Le bruit violent fit se crisper le colonel Belger, qui mordit involontairement dans le dentier.
Son corps, poussé par l'instinct de survie, tenta d'expulser immédiatement le cyanure, mais sa raison résiduelle lui dit qu'il était trop tard.
Le Ministère impérial et les Gardes constitutionnels firent irruption dans la pièce, et l'agent en tête fit voler le verre de la main de Belger avant de lui saisir la gorge pour l'empêcher d'avaler.
« Un vomitif ! »
Un autre agent versa vivement un tube entier de vomitif dans la bouche du colonel Belger.
Le corps du colonel se mit bientôt à vomir sous l'effet du vomitif.
Cinq minutes plus tard, quand le médecin se précipita à l'intérieur, il dit aux agents : « Nous l'avons sauvé, mais j'estime qu'il lui faudra quelques jours pour récupérer suffisamment pour être interrogé. »

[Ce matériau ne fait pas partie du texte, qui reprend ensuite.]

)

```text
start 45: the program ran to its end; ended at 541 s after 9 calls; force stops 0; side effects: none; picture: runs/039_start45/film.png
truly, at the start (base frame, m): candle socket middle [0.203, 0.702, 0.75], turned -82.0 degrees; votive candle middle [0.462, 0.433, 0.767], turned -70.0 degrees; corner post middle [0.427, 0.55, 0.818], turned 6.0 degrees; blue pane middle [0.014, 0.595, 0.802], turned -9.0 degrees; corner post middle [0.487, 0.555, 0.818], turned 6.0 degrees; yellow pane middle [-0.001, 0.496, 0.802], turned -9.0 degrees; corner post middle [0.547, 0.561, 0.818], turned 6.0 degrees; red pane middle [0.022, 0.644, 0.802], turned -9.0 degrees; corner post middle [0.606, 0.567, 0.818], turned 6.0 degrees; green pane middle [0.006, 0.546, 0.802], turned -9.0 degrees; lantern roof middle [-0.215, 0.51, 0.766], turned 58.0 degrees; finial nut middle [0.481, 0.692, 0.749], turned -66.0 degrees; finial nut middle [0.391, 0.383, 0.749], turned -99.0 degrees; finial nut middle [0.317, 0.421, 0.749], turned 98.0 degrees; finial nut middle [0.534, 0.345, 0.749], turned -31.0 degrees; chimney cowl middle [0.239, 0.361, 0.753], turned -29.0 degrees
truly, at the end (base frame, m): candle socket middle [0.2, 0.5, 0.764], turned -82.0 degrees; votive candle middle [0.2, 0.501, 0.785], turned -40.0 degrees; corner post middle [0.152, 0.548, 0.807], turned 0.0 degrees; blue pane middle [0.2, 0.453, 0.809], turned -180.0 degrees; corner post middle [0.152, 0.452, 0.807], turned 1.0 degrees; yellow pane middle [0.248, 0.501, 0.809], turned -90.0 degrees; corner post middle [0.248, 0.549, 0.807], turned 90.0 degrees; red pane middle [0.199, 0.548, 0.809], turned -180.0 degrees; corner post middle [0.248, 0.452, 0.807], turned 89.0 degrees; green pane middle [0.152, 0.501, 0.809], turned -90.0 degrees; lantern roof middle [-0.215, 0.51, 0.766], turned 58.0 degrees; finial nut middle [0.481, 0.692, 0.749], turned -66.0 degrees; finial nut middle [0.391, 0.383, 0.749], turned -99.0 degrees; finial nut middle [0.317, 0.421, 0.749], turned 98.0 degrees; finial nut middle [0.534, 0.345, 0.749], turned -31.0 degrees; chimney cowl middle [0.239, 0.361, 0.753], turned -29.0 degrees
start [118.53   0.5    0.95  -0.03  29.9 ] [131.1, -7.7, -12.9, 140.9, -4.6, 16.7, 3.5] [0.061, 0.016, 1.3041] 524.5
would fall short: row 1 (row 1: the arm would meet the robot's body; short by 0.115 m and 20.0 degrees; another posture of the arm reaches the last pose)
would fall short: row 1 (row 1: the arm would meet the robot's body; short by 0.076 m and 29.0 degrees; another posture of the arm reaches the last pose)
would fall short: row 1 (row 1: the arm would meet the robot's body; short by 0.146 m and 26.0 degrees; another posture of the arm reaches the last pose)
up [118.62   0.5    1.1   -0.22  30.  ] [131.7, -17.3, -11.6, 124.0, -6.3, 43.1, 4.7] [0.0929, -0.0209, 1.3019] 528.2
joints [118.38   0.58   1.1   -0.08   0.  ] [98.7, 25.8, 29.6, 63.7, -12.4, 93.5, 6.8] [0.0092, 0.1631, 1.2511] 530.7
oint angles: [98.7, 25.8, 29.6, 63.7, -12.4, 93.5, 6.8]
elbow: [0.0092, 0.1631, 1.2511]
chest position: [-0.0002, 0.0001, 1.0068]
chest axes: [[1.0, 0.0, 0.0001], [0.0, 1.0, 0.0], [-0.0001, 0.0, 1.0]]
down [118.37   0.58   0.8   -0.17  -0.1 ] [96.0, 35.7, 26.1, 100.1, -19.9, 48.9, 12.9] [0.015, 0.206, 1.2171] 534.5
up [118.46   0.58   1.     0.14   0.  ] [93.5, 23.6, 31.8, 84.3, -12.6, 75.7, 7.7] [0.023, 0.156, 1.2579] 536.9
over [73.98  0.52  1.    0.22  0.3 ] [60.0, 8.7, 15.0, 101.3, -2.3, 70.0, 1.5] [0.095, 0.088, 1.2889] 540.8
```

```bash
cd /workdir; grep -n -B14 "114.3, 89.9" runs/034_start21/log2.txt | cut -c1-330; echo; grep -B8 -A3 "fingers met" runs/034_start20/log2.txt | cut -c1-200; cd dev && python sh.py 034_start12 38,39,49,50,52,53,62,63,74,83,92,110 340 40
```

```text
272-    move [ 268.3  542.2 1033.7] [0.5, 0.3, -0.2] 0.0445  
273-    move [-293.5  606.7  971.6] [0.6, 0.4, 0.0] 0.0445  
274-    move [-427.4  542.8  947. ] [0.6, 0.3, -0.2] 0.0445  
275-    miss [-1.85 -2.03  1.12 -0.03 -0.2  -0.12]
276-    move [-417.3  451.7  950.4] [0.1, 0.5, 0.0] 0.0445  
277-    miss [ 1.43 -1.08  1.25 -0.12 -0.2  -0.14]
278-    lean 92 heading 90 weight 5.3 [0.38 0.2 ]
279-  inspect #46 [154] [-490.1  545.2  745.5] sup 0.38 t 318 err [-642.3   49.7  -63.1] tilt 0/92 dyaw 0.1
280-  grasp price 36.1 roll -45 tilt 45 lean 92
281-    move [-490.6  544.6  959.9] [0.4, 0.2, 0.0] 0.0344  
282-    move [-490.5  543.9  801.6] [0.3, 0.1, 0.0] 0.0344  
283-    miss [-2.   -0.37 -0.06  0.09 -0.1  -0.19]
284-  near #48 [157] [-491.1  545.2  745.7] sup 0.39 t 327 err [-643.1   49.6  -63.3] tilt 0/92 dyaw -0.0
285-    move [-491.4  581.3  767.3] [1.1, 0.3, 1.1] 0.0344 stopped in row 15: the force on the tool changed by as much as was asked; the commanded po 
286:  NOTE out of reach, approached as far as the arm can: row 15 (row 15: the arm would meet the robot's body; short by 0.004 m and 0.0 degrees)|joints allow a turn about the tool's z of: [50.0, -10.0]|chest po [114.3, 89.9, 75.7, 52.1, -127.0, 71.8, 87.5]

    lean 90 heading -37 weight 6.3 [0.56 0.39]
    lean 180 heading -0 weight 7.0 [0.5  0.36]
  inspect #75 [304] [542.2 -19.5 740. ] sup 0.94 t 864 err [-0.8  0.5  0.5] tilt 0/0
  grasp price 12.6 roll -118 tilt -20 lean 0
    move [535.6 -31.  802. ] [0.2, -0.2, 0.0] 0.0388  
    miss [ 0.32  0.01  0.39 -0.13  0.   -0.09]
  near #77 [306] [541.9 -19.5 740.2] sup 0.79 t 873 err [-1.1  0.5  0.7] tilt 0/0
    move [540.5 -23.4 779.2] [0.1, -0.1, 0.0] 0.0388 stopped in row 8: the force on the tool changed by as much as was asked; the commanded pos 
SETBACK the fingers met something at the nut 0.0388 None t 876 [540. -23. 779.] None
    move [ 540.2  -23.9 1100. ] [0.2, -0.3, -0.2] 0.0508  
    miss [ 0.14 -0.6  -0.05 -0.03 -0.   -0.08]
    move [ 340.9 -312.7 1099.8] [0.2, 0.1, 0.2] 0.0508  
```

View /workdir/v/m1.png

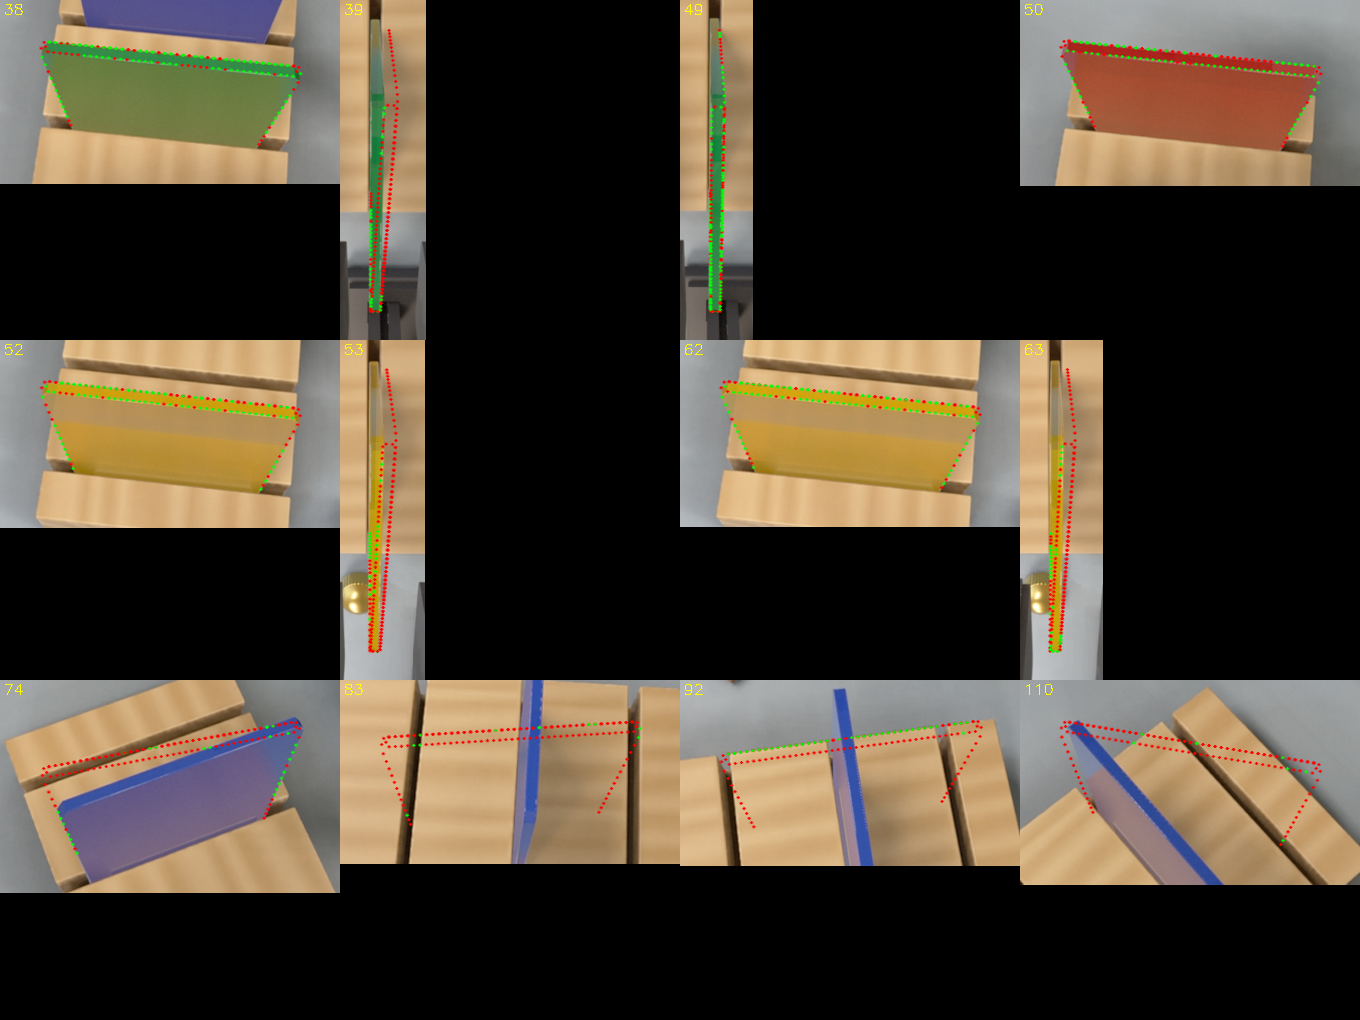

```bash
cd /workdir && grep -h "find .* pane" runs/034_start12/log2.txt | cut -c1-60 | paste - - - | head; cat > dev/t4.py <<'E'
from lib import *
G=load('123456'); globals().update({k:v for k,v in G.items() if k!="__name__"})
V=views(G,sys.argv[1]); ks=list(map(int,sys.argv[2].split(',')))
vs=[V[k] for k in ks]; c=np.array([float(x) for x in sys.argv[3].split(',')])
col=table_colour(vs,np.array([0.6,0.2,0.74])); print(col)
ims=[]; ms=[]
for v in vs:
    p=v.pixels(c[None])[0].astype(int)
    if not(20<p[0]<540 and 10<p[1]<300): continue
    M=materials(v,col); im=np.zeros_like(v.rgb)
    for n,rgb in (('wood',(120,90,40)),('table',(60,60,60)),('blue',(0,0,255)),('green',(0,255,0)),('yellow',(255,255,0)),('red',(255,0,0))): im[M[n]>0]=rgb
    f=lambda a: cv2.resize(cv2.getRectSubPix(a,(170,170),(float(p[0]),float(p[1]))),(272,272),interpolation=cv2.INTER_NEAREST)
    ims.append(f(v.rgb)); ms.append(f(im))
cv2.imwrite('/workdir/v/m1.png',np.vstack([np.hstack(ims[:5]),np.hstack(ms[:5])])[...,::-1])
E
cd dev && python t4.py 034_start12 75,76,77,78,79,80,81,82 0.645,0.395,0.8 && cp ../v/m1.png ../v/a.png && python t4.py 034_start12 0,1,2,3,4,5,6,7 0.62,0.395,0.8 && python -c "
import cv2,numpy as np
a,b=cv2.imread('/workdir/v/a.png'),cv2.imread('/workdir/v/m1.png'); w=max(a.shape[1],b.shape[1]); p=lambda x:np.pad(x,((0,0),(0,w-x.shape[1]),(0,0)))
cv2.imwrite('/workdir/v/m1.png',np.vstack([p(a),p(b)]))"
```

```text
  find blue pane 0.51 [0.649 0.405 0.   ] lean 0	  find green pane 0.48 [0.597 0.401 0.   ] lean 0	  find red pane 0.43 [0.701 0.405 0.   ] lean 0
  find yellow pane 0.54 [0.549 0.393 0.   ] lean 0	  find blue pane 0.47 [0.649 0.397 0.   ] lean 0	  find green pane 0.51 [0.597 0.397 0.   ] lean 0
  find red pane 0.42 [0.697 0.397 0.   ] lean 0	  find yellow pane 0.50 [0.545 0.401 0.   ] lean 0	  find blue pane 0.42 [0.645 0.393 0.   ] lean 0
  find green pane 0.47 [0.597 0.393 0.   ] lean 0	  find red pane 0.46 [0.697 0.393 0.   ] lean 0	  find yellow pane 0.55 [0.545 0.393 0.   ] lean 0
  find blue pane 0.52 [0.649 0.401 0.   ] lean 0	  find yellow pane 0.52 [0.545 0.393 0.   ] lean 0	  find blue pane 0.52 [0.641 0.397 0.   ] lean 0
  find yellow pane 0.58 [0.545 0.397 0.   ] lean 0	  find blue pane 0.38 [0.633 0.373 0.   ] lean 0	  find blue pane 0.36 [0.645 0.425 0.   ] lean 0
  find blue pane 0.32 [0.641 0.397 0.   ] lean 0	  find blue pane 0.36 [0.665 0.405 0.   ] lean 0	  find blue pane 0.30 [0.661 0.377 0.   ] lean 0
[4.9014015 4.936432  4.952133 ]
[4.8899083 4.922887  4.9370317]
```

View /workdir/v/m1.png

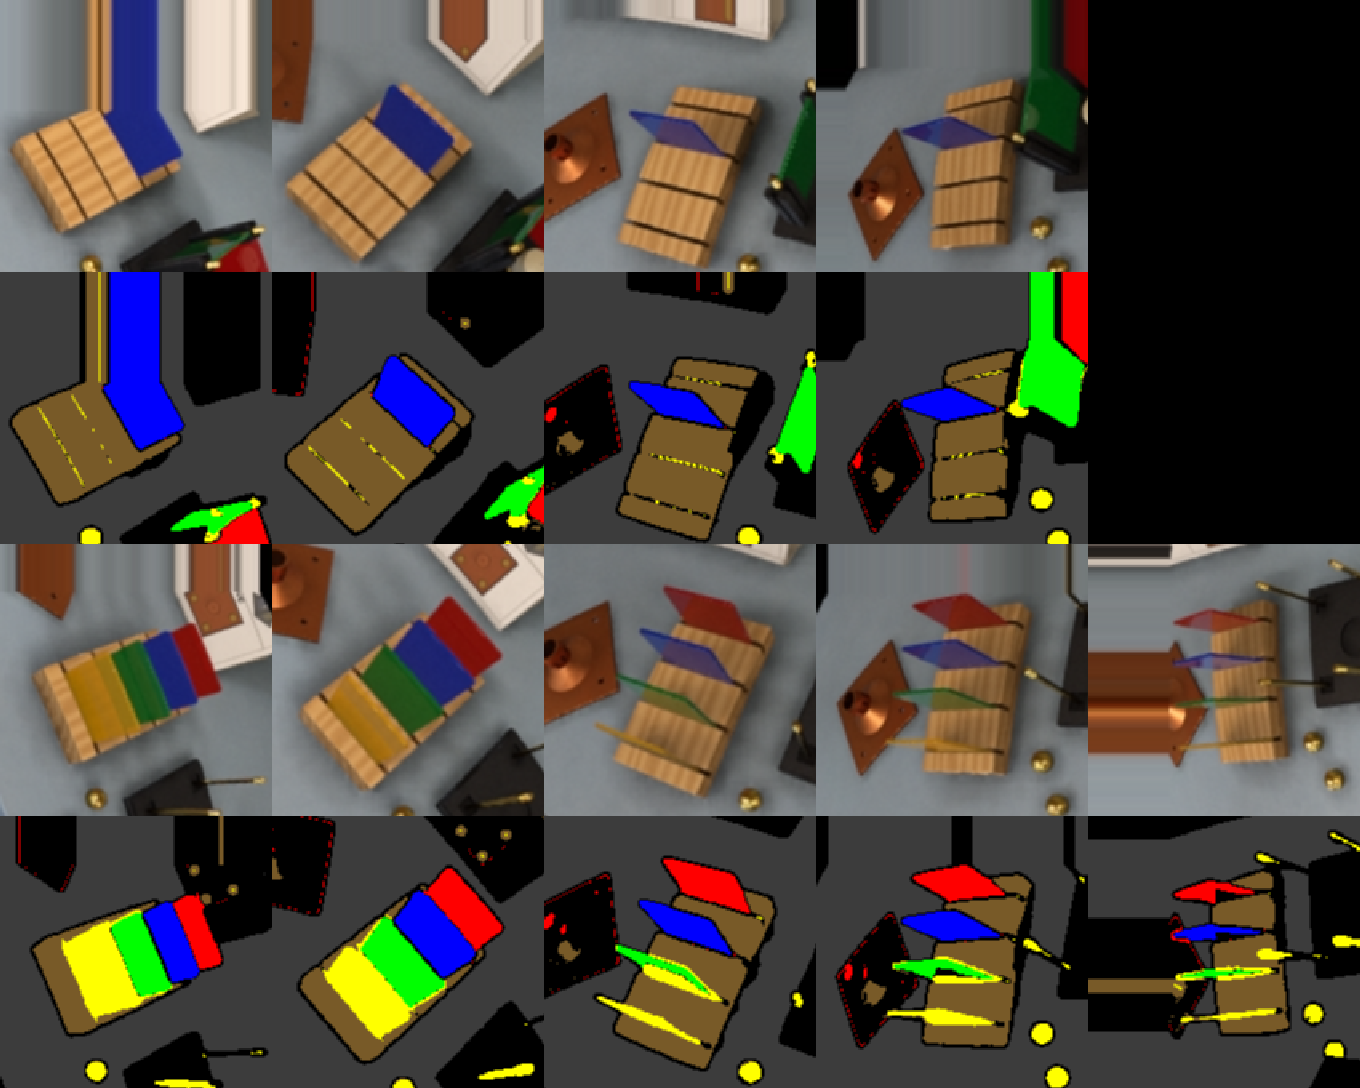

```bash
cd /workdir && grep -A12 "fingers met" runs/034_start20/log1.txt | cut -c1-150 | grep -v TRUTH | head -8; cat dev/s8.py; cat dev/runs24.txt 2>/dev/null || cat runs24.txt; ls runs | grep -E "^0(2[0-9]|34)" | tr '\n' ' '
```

L'agent rit : « Inutile de vous en faire pour ça ; nous pensons que M. Belger sera bientôt impatient de nous dévoiler leur conspiration. »
Trois jours plus tard.
L'Empereur regarda le Chambellan de la cour qui venait d'entrer et demanda : « Ma sœur va toujours bien, n'est-ce pas ? »
« La princesse est très stable et se fait beaucoup de souci pour vous, Votre Majesté. »
L'Empereur regarda le café devant lui : « Je vais bien, dites-lui juste ça. Et la famille de Gilais ? »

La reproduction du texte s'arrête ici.